Hi! I've been asked to make a print catalogue for a collection of brooches. I've taken the pics and saved them for the web thinking that I was only going to be using them for the website.... Do I need to reshoot and use high resolution pictures??? The file size would be around 8kb (4 kb for thumbnails 11-15kb for full size images) The images will be not be blown up large on the print... they will be aprx 16 to a page.
If you try and blow those up they will look terrible. You are going to need to reshoot them, I am sorry to say.
For web you have them in 96 DPI the most, and for print you need them at least at 300 DPI, and for better quality at 600 DPI.
300 DPI is the minimum attribute to have them printed pretty clearly. You don't necessarily need to reshoot your photographs.. there was a program that enlarged images clearly somewhere but I can't find it anymore..
There no program who can enlarge that much so you can print at good quality.
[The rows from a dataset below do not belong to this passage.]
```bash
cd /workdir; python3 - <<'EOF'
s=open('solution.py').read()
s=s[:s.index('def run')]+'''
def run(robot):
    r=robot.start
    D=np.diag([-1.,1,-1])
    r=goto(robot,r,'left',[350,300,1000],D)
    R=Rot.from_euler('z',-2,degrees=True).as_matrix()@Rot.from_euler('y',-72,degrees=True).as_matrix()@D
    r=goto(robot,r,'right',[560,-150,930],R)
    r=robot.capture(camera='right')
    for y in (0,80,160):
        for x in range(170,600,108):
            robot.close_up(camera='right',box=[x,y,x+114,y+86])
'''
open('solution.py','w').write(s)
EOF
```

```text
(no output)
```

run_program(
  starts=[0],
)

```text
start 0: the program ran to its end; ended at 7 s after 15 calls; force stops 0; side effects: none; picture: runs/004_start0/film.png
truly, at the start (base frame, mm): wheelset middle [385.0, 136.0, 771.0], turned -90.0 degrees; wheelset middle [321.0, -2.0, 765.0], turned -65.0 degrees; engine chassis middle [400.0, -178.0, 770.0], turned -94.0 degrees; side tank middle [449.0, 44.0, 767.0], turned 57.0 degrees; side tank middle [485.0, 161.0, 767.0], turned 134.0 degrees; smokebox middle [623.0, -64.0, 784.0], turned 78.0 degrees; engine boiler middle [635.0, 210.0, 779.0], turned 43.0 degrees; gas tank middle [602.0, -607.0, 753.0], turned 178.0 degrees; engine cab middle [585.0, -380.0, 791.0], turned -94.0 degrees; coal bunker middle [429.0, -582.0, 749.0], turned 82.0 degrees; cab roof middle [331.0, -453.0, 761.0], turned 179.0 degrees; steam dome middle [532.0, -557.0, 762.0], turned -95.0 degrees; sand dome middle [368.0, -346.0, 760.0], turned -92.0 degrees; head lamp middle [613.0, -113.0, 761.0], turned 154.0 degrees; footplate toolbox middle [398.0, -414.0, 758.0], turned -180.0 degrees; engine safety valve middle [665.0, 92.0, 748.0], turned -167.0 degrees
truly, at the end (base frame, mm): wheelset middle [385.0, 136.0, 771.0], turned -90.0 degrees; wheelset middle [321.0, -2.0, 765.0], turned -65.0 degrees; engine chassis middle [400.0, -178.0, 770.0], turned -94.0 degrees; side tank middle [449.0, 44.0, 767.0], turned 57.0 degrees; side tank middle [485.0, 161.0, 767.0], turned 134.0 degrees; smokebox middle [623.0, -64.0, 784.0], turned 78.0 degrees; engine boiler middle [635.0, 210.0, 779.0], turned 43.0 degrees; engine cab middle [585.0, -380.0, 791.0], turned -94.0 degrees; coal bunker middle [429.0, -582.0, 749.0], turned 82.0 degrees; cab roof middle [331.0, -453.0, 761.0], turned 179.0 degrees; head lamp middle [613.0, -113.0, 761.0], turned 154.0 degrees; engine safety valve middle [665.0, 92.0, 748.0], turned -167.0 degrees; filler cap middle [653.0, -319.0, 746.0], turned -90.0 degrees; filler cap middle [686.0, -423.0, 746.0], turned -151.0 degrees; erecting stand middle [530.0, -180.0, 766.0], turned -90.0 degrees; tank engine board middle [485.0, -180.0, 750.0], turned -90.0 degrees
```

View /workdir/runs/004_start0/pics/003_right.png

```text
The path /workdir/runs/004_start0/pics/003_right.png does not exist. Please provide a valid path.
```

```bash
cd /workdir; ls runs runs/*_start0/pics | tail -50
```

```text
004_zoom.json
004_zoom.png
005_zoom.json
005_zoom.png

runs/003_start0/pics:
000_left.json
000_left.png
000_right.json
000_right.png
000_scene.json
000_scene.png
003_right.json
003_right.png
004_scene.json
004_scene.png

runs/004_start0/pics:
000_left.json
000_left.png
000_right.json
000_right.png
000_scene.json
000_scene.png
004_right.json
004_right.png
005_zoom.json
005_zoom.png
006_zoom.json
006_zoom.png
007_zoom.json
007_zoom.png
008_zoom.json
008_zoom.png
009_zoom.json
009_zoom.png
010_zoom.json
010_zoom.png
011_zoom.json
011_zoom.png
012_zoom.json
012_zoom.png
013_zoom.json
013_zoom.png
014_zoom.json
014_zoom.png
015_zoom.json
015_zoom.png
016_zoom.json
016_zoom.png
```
Basically, any enlargment is done based on the existing pixels, thus the quality will suffer. For instance, no stock site will accept enlarged photos.
As mentioned above, its a re-shoot or find the original shots before they were downsized. You'll need 300dpi images or 400dpi images for top end quality. I'm not sure why ppl in this forum suggest 600dpi as its beyond what print can handle and would be downsized to max 400dpi by the RIP. The only reason for saving at such a high resolution would be if the artwork was pro'd down. You could possibly get away with 200dpi considering they are being used small but with your current image size I wouldn't recommend resampling these images.